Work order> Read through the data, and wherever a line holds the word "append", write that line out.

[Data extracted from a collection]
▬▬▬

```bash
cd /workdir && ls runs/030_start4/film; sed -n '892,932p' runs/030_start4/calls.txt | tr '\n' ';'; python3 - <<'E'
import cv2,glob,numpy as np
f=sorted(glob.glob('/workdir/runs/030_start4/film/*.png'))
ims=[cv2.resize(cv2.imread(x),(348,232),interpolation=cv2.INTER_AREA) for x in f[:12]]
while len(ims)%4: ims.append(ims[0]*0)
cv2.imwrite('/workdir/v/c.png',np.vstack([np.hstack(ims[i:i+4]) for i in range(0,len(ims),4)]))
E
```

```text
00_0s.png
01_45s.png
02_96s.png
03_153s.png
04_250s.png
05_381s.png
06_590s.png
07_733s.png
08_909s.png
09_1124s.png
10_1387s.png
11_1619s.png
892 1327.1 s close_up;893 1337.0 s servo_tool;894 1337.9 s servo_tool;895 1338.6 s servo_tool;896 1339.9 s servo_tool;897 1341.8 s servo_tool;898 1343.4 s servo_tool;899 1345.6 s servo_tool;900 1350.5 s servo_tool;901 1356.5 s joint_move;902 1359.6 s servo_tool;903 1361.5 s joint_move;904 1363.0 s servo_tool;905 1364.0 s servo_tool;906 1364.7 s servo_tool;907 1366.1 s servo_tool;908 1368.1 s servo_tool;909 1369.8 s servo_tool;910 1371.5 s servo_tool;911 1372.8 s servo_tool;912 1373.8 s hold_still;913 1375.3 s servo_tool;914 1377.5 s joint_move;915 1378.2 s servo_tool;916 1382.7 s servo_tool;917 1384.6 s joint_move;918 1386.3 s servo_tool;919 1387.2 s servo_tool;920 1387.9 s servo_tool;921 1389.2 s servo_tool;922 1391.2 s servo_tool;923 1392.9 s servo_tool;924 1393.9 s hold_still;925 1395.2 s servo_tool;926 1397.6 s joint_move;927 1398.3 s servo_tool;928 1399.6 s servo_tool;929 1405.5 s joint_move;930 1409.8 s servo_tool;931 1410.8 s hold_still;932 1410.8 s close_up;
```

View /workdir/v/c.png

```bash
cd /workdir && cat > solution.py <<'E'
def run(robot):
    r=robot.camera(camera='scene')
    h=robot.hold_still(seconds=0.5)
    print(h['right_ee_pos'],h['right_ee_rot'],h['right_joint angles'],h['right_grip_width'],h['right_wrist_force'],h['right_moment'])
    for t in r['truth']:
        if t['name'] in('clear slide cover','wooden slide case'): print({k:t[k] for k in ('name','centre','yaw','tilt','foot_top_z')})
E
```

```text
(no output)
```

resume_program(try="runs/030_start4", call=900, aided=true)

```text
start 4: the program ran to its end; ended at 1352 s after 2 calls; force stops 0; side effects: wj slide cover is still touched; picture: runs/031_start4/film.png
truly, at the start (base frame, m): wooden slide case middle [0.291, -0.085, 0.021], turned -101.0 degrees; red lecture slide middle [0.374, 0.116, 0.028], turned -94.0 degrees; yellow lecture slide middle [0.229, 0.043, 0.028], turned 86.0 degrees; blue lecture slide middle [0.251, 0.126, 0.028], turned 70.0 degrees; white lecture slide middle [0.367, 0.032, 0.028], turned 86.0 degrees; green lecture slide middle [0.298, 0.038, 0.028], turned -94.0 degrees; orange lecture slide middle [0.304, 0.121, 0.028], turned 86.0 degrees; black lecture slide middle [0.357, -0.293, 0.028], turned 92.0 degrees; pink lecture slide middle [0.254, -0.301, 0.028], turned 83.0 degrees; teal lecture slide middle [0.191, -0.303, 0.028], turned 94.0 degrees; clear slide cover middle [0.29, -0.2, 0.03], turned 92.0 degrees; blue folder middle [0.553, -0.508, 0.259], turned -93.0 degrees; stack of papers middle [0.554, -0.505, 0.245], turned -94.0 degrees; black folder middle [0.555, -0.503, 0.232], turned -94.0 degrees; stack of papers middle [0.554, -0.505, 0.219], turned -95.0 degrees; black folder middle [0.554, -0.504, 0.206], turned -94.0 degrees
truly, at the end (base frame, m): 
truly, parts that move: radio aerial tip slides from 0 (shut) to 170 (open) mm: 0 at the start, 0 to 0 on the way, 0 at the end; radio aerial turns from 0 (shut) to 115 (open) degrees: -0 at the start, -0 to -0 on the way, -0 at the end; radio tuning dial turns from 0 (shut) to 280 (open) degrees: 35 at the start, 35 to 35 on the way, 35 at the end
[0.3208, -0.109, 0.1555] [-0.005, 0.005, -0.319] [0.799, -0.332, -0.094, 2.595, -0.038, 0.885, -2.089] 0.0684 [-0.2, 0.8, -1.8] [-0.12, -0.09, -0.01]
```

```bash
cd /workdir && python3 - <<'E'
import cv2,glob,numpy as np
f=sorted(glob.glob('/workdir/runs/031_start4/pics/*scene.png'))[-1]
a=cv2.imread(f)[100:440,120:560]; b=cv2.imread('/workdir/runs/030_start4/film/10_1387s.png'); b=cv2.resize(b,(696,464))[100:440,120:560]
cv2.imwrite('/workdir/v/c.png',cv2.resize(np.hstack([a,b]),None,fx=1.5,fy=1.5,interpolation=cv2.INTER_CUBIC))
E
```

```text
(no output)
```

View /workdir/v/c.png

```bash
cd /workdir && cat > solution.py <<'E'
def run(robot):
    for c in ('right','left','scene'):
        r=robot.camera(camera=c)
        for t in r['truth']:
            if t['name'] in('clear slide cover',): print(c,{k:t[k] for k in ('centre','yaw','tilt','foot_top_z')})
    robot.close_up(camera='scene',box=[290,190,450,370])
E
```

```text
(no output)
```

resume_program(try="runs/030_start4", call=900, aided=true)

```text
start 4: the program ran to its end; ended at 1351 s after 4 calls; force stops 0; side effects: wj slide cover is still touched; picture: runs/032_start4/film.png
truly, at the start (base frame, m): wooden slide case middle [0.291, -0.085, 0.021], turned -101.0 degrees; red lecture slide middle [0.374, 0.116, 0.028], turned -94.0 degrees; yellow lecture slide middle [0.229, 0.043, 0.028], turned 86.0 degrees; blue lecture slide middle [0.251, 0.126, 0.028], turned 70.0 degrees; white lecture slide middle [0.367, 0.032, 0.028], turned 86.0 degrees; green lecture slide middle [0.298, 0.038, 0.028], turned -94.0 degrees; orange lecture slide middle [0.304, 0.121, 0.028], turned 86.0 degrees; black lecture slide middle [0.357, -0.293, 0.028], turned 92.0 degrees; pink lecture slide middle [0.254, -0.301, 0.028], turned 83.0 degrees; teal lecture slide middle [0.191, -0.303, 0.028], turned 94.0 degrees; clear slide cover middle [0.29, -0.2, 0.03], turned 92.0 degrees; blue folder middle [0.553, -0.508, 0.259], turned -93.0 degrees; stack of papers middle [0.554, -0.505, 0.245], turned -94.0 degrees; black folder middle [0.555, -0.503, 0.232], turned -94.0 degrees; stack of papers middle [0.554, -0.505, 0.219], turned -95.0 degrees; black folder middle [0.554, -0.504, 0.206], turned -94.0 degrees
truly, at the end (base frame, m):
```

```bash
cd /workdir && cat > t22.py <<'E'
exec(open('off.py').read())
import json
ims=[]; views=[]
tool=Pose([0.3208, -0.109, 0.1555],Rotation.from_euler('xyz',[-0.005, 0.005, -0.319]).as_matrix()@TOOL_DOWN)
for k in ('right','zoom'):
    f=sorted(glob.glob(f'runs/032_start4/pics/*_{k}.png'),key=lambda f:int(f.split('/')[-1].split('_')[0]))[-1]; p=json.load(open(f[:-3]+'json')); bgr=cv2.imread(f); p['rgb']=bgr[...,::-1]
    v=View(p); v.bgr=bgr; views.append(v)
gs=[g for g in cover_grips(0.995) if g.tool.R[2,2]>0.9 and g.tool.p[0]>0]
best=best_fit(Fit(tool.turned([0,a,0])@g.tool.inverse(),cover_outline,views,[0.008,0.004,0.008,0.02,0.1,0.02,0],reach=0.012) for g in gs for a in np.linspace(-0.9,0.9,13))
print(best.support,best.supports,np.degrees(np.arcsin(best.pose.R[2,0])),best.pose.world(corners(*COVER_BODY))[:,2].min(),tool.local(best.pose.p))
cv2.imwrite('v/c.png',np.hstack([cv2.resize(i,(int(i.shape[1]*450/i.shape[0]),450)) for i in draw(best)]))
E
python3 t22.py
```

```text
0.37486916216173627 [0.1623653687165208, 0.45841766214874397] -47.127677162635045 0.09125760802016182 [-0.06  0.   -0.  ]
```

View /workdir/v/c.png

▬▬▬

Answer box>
while len(ims)%4: ims.append(ims[0]*0)
    v=View(p); v.bgr=bgr; views.append(v)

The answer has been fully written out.